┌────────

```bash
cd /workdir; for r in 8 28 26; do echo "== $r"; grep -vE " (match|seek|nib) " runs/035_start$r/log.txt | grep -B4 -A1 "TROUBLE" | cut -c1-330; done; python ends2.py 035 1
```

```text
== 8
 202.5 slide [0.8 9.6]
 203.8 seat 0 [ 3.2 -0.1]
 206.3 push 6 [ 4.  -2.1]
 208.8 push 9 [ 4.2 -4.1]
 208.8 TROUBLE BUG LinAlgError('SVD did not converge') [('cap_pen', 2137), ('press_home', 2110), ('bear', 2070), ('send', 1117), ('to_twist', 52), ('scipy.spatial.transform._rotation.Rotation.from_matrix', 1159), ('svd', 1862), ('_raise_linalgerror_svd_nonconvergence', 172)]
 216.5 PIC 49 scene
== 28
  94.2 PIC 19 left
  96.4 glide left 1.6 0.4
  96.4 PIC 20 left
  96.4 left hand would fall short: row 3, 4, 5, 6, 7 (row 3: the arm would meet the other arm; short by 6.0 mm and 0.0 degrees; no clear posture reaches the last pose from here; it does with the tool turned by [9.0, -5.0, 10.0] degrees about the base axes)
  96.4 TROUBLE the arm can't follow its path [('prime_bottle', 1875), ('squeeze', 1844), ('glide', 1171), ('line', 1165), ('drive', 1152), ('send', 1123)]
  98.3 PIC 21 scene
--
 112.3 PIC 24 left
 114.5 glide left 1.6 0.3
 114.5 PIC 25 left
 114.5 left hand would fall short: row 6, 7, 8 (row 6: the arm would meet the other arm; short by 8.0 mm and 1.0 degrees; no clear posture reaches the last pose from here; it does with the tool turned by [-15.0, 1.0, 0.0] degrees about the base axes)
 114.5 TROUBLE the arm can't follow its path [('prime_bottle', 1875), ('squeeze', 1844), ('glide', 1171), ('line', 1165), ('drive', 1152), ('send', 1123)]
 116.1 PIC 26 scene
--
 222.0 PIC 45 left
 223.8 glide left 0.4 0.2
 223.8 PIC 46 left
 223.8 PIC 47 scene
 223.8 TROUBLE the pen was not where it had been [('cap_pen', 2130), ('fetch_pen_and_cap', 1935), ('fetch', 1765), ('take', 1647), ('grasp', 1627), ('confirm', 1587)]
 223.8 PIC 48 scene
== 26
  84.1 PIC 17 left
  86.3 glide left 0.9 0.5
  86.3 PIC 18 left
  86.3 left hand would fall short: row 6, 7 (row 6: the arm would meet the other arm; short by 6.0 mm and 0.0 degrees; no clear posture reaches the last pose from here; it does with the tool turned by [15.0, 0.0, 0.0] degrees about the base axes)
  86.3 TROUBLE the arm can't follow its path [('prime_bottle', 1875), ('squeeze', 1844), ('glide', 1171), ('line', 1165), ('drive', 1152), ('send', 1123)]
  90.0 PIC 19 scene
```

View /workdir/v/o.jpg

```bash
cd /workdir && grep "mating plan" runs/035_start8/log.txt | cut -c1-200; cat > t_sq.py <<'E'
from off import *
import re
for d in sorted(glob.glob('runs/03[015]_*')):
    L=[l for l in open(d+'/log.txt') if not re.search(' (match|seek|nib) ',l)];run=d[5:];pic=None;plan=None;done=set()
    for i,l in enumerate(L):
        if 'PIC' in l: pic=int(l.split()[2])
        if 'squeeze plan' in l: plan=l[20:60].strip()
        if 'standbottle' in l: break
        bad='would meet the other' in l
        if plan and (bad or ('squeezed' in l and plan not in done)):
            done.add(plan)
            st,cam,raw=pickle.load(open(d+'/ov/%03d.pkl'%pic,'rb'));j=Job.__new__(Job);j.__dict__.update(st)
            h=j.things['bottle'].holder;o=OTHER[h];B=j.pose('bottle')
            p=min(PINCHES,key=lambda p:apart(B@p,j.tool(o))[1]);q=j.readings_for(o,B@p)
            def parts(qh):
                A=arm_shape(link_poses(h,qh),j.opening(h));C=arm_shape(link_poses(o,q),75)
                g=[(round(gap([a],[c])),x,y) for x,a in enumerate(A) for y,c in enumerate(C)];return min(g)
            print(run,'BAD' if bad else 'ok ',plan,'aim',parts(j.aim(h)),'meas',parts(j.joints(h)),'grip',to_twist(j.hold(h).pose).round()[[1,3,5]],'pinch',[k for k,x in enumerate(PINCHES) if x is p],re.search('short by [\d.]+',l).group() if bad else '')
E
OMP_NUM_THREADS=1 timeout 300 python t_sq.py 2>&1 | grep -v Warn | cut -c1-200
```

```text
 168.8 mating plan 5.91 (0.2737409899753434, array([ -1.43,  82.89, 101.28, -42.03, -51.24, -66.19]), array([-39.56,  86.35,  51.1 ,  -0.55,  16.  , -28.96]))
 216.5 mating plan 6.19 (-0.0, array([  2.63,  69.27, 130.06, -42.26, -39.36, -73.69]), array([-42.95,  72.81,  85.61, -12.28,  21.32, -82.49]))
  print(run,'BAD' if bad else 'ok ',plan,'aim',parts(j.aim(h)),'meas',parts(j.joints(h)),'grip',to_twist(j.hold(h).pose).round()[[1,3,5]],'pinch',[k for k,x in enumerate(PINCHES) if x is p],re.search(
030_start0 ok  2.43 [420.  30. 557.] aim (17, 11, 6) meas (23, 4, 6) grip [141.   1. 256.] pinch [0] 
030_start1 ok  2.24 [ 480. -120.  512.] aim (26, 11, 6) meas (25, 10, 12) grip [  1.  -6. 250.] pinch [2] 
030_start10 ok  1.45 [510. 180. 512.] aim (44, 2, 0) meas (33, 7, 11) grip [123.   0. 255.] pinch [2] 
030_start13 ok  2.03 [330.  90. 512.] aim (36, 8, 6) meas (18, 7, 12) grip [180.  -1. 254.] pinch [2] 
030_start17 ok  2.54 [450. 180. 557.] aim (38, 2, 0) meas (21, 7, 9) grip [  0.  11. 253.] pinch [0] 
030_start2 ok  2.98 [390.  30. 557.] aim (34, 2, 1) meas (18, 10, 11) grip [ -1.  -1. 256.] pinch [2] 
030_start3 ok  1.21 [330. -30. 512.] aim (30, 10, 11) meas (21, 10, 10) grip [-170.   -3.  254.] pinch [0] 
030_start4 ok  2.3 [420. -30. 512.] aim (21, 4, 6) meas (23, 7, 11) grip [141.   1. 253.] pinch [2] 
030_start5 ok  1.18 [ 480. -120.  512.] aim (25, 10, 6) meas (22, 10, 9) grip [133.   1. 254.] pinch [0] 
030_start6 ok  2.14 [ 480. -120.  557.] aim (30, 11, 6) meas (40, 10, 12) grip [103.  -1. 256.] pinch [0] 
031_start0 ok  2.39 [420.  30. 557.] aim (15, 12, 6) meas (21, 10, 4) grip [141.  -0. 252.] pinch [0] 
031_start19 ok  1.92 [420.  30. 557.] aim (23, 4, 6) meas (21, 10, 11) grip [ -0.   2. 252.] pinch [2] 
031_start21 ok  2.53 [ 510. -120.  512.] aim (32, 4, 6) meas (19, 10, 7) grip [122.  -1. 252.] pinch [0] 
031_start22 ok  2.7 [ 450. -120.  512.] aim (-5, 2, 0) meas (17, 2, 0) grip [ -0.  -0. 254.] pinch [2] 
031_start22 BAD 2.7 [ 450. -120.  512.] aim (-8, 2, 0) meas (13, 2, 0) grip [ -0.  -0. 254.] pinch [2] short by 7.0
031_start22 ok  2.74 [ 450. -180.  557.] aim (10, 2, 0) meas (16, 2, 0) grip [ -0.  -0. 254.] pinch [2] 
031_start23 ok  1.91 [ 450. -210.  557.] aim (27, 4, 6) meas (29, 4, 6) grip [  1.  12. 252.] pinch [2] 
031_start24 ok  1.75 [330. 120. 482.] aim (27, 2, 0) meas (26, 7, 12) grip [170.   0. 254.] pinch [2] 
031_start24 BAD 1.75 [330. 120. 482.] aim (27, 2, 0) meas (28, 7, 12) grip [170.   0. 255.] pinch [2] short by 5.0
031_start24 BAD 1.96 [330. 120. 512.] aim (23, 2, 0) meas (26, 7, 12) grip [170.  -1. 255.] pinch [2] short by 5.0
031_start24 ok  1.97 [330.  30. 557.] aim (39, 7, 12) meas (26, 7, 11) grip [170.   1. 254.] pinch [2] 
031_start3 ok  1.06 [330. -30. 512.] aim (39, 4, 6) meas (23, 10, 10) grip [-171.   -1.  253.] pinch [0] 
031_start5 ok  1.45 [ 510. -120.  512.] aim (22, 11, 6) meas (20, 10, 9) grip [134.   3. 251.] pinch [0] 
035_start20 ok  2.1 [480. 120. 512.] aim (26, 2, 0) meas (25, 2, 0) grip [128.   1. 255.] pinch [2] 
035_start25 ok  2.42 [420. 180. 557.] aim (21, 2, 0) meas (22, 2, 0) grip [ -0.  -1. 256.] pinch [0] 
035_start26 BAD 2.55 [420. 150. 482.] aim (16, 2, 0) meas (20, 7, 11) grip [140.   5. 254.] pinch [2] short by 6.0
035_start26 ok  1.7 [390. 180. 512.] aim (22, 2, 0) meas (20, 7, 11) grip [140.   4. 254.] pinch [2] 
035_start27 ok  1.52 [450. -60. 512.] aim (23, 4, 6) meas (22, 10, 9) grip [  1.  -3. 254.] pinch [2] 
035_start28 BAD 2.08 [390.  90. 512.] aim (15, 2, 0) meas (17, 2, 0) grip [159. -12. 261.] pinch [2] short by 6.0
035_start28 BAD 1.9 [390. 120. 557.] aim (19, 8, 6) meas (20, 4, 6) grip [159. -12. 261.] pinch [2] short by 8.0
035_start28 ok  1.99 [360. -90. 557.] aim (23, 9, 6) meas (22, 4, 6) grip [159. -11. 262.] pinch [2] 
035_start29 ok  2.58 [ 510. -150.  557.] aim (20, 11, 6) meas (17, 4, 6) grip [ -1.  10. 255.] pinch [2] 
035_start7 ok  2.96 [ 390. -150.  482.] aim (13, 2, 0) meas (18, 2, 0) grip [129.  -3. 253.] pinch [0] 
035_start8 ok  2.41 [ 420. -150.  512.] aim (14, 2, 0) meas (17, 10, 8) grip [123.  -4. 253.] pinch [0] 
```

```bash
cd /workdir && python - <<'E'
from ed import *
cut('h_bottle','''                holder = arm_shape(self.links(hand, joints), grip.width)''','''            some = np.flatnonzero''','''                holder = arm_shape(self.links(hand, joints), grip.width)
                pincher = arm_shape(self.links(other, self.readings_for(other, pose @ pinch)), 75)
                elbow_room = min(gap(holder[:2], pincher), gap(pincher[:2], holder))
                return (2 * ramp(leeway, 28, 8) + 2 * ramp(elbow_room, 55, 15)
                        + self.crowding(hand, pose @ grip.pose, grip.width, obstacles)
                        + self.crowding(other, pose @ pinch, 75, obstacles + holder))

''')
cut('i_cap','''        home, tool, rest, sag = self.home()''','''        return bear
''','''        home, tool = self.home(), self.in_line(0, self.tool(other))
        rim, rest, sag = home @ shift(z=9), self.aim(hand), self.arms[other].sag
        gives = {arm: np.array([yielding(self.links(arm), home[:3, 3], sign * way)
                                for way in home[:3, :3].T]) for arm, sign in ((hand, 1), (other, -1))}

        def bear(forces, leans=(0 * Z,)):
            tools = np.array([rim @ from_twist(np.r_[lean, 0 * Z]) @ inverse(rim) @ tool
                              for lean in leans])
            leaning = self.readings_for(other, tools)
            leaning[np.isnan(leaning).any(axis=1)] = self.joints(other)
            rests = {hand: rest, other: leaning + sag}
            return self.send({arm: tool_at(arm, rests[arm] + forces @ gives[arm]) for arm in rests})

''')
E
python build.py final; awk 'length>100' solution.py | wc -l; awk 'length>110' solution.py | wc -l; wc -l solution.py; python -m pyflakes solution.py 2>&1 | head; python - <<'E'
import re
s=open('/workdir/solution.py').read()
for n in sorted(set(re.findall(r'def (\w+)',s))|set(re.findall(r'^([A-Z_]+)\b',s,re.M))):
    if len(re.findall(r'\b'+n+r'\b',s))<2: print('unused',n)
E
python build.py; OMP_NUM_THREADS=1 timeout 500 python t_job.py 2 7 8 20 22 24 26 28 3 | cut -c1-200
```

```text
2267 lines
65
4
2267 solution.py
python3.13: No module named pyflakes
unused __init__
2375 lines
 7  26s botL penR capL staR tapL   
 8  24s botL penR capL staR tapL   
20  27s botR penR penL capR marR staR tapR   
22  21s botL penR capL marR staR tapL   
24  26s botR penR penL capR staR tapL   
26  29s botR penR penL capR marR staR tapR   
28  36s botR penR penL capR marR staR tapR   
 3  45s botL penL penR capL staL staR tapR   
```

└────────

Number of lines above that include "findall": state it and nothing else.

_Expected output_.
2